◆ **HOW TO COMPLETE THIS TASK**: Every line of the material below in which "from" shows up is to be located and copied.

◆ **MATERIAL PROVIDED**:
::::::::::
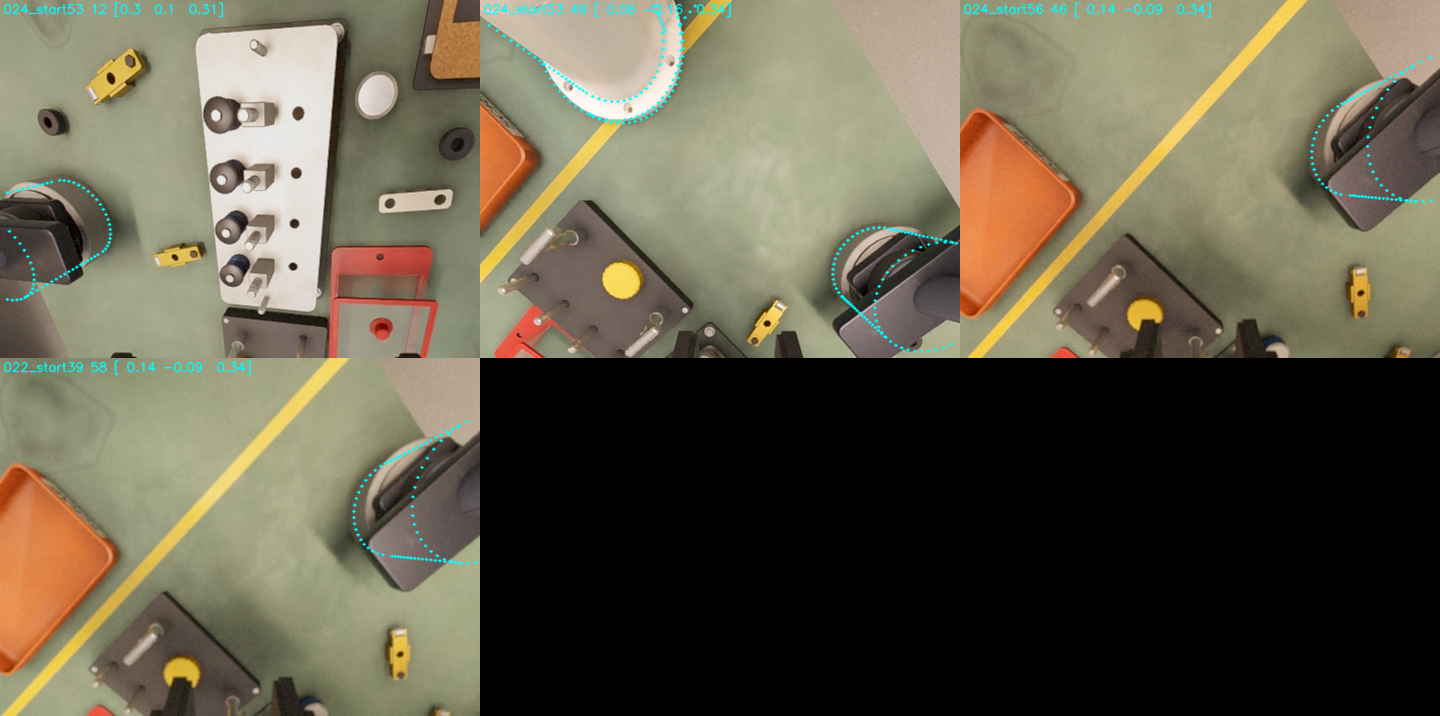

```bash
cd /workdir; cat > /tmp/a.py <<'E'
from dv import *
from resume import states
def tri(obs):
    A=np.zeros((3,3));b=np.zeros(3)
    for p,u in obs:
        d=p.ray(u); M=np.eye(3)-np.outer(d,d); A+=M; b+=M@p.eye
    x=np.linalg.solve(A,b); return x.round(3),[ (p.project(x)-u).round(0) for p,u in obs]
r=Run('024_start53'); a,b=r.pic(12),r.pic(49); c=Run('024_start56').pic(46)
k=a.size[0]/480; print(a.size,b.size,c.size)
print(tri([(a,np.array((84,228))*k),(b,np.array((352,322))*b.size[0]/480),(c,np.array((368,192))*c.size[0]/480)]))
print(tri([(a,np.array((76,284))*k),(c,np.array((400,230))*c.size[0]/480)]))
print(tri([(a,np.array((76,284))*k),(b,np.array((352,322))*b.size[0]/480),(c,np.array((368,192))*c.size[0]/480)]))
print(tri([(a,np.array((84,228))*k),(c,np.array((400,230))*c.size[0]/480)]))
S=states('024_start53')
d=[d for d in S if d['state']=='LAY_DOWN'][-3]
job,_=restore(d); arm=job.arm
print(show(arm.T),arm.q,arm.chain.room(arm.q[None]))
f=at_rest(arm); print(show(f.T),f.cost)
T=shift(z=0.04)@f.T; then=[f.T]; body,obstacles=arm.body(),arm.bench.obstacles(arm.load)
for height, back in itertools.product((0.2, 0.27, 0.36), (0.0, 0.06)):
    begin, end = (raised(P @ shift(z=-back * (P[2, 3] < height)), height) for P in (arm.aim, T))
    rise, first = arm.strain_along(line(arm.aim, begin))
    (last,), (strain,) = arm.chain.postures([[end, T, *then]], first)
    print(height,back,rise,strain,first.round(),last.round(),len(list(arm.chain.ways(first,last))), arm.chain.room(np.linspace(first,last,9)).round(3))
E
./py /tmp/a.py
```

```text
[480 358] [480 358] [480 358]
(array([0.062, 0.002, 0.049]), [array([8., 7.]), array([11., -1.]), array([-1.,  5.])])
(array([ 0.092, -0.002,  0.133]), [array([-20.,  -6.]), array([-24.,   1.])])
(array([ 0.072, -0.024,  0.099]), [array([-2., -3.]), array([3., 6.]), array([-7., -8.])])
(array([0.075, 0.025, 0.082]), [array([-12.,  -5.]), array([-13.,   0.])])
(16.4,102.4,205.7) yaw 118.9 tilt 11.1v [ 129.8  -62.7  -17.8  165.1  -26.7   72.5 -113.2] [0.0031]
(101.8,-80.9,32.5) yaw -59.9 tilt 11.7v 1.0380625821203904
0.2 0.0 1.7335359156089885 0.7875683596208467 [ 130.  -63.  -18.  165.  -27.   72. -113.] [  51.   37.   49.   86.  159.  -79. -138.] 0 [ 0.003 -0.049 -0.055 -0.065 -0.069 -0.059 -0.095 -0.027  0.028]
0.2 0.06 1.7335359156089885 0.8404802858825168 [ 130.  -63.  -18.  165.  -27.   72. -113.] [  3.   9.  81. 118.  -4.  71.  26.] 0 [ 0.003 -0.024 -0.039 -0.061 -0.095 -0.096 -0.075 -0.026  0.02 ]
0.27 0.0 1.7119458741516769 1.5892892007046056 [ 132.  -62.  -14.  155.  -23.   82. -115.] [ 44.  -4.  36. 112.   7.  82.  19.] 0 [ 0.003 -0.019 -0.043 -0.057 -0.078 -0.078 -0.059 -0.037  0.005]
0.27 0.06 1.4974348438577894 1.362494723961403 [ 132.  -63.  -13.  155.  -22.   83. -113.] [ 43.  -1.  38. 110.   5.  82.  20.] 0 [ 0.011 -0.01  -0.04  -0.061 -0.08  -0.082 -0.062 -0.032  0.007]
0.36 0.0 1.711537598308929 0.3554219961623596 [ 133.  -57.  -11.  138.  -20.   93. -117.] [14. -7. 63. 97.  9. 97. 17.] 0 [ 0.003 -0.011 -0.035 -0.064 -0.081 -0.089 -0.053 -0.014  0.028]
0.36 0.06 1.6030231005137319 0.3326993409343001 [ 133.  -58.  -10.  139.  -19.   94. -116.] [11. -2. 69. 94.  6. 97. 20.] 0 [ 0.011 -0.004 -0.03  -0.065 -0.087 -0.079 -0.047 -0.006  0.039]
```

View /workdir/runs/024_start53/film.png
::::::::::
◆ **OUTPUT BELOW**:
from dv import *
from resume import states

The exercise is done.